I like a good read; something that stirs me inside and leaves me, in equal parts, exhausted and enlightened. I wish I could say the same thing about my writing! However much I’ve tried, a cut-and-dried method to good writing has eluded me. It looks like there is none! Ergo, I go through writing advice willy-nilly by writers familiar and strange.
Anne Lamott’s Bird by Bird was a pleasant surprise. Devoid of incomprehensible argot, she draws from a deeply personal space – through anecdotes and stories of her own struggles – and convinces you that she is here indeed only for you. Her only condition is you believe in your talent whole-heartedly. “If you’re not enough before the gold medal, you won’t be enough with it,” as the coach in Cool Runnings put it. She suggests you “tape this to the wall near your desk” as she does for a few other things in the book. For some of us with brittle self-esteem, and an external locus of control, this may be a difficult one to follow. But there are simpler ones that can be applied in earnest.
You sit down, I say. You try to sit down at approximately the same time every day. This is how you train your unconscious to kick in for you creatively. So you sit down at, say, nine every morning, or ten every night. You put a piece of paper in the typewriter, or you turn on your computer and bring up the right file, and then you stare at it for an hour or so.
She, also, early in the book, dispels the idea of a single, guaranteed formula to writing,
I wish I had a secret I could let you in on, some formula my father passed on to me in a whisper just before he died, some code word that has enabled me to sit at my desk and land flights of creative inspiration like an air-traffic controller.
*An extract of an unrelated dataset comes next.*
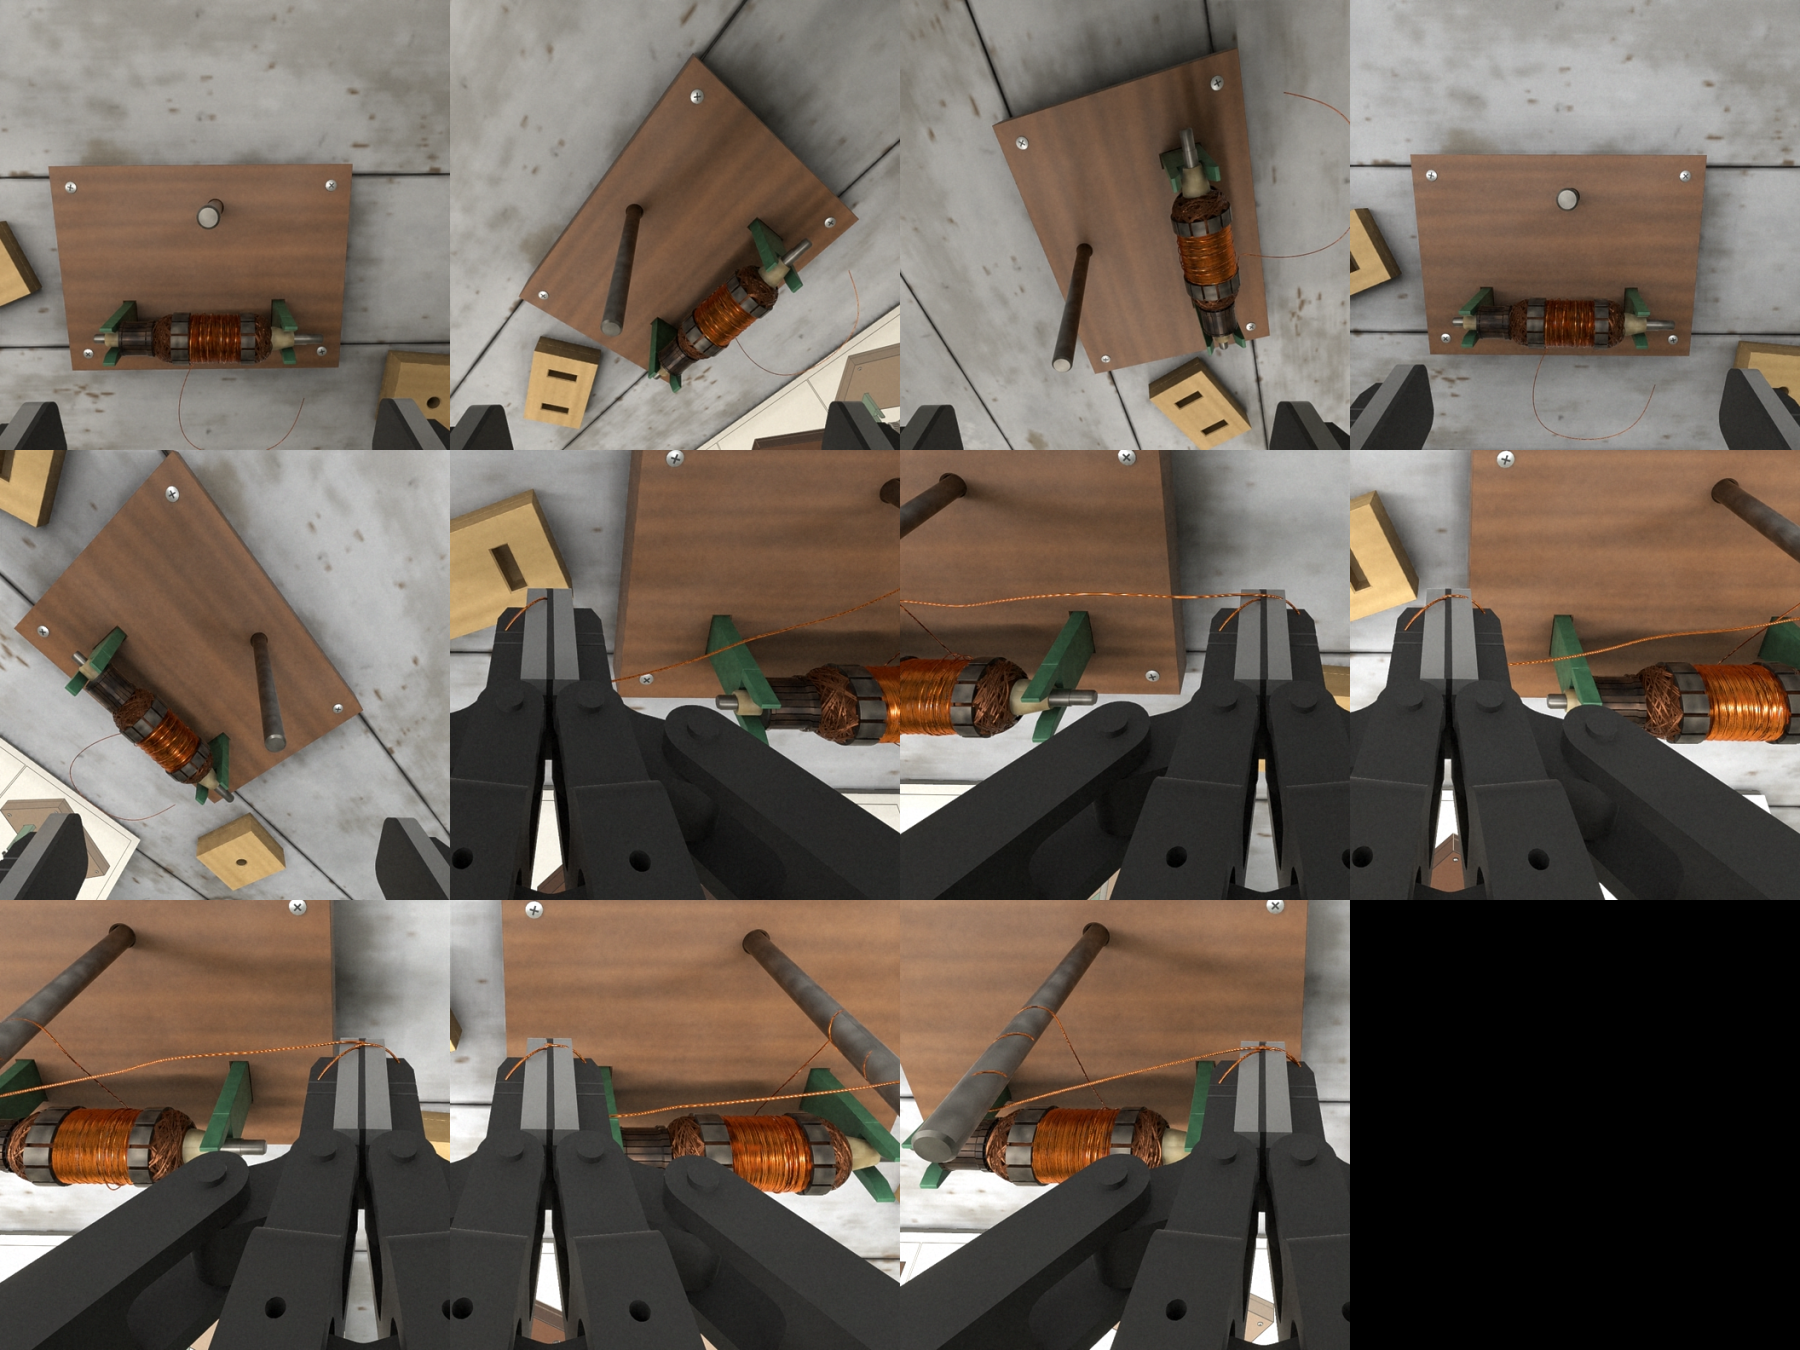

But I don’t.
Now you know what not to expect from the book, but if we are anything alike – wishing for quick fixes but willing to take the long road – this hilarious, inspirational, warm reflection on life and writing is a good dose to keep us going.
Anne Lamott has answers for all the regular predicaments that gnaw at an artist’s soul – perfectionism, comparison, or just getting started.
I recommend the book for its lucid writing, practical suggestions, and some advice on life and living to boot.